Most WordPress security advice aims at the wrong threats — brute-force logins, SQL injection, plugin bugs. Those are real and well defended. Application-layer DoS is different: it does not exploit a vulnerability, it abuses the normal, intended behaviour of your stack — form submissions, search, API calls — and sends them faster than your server can cope.
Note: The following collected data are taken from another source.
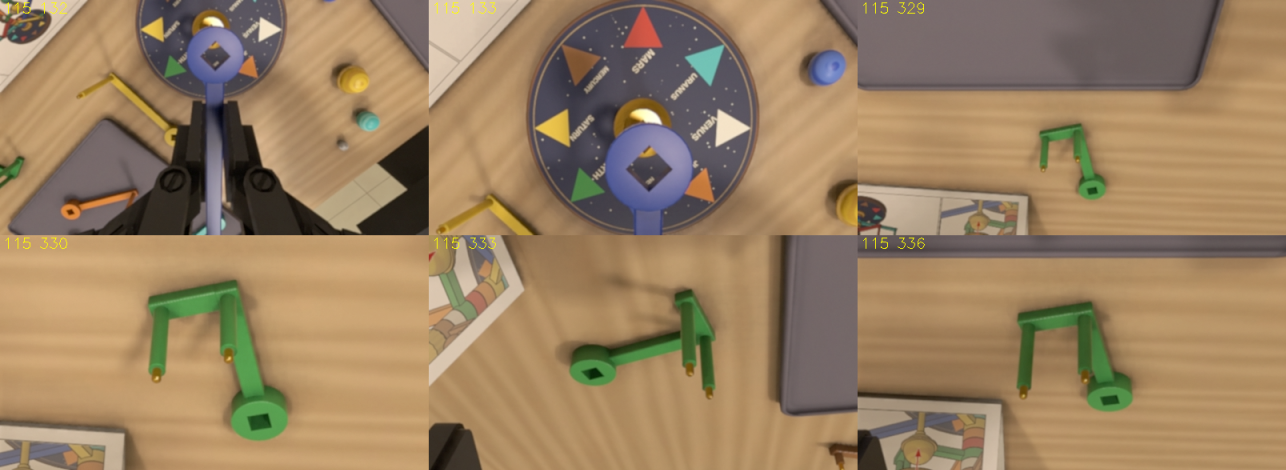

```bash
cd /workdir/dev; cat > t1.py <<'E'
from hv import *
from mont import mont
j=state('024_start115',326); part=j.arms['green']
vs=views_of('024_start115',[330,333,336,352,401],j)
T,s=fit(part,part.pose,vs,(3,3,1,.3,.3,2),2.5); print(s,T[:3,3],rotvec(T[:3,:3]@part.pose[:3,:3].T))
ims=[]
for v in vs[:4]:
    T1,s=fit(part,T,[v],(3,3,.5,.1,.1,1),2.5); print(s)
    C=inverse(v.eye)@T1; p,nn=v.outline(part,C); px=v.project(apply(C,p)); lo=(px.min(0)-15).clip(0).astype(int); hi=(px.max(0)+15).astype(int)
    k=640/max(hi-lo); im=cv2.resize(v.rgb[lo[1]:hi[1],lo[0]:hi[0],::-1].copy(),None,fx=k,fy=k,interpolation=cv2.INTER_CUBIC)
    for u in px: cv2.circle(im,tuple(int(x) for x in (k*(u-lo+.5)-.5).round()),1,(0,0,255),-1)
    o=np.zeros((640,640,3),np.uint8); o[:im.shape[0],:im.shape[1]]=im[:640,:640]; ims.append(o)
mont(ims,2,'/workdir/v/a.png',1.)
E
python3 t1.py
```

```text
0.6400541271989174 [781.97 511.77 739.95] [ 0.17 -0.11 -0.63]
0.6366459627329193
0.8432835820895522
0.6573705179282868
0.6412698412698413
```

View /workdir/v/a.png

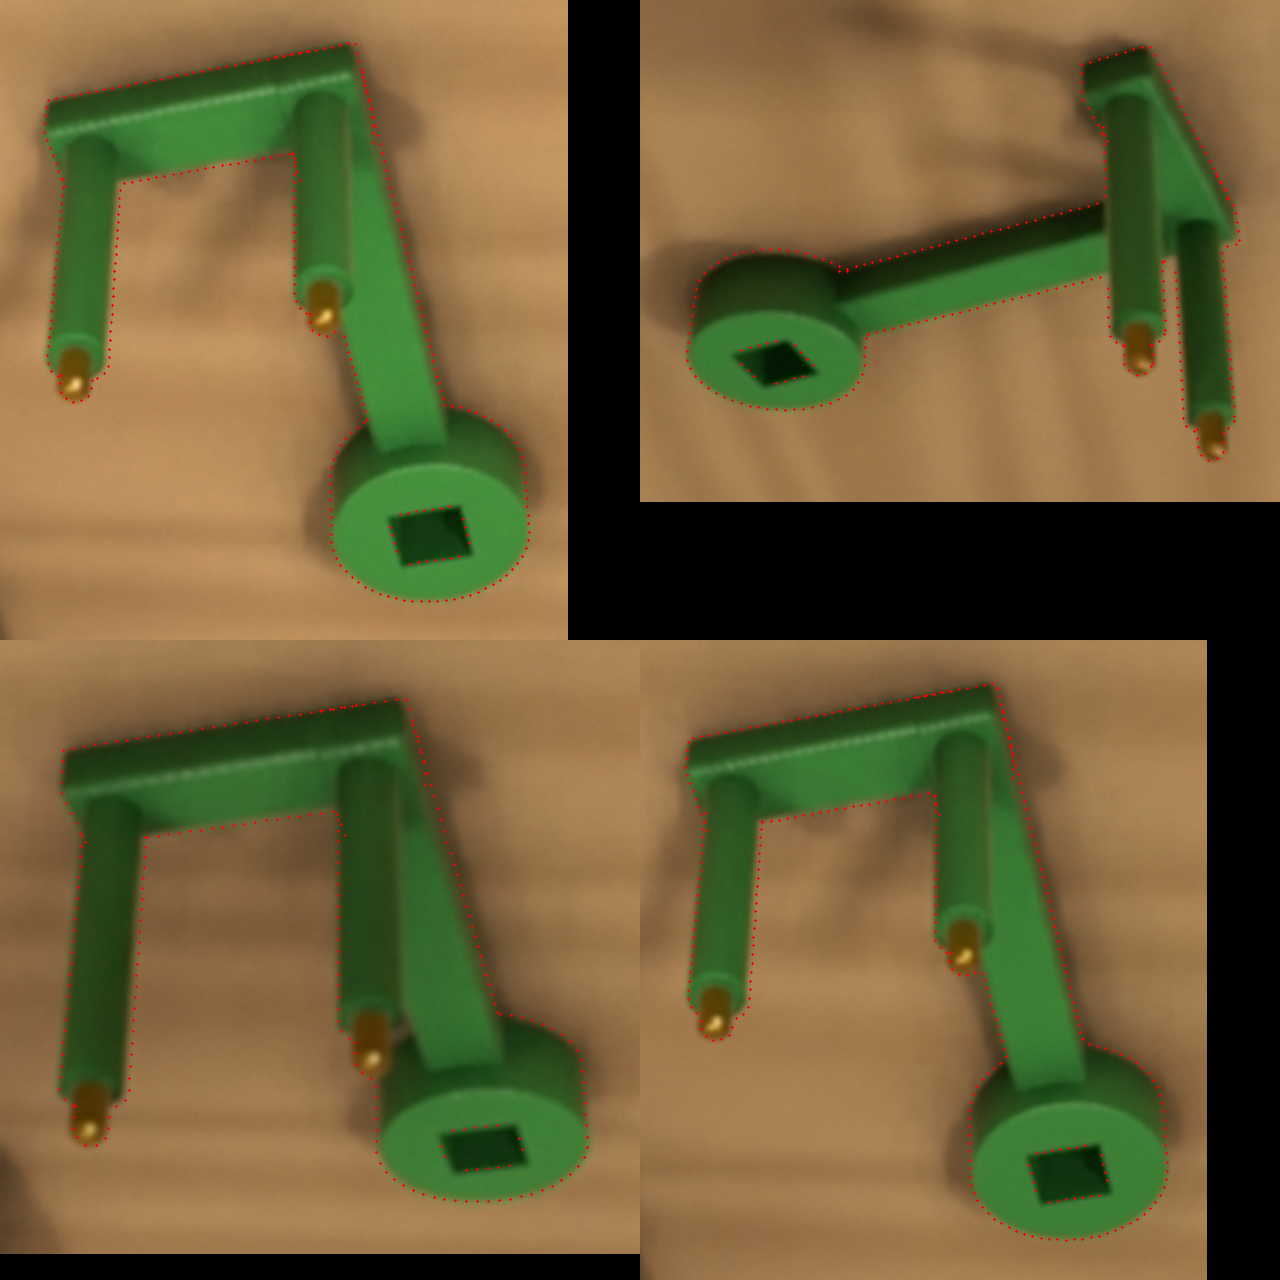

The result looks exactly like a hack, but nothing was stolen and nothing was modified. It ends when the attacker stops, and it can happen again tomorrow.

This is the layered defense we deploy, based on real attack testing. Read it alongside the mechanics in the Cloudflare myth, 167 bytes, and search as a DoS vector.

First, know your attack surface

An endpoint is dangerous only if it is unauthenticated, bypasses the CDN cache, and triggers expensive work. Most of your site fails that test — cached pages are served from the edge and never touch PHP. These are the ones that do not:

EndpointCDNRisk
Homepage, posts, pagesCACHEDNone
/?s= searchBYPASSHigh
Contact-form feedback (REST)DYNAMICHigh
WooCommerce cart / checkoutBYPASSHigh
/wp-login.php, /xmlrpc.phpBYPASSMedium

Layer 1 — the edge (stop it before PHP runs)

This is the highest-leverage layer: rules here cost zero origin resources. Add Cloudflare rate-limiting rules for each dynamic endpoint:

# Contact form REST API
(uri.path contains "/wp-json/contact-form-7") AND (method eq "POST")
  -> Block at 5 requests / 10s / IP

# Search
(uri.query contains "s=") AND (method eq "GET")
  -> Block at 10 requests / 30s / IP

# Login
(uri.path eq "/wp-login.php") AND (method eq "POST")
  -> Block at 5 requests / 60s / IP

And unless you actively use it, block XML-RPC outright:

(http.request.uri.path eq "/xmlrpc.php")  -> Block

Layer 2 — WordPress configuration

Close endpoints you do not need. Redirect search if it is unused; disable the contact-form REST route if your forms are embedded the older way; turn off XML-RPC. For example, to block XML-RPC at the web server:

<Files xmlrpc.php>
    Require all denied
</Files>

Every route you remove is one fewer thing to rate-limit.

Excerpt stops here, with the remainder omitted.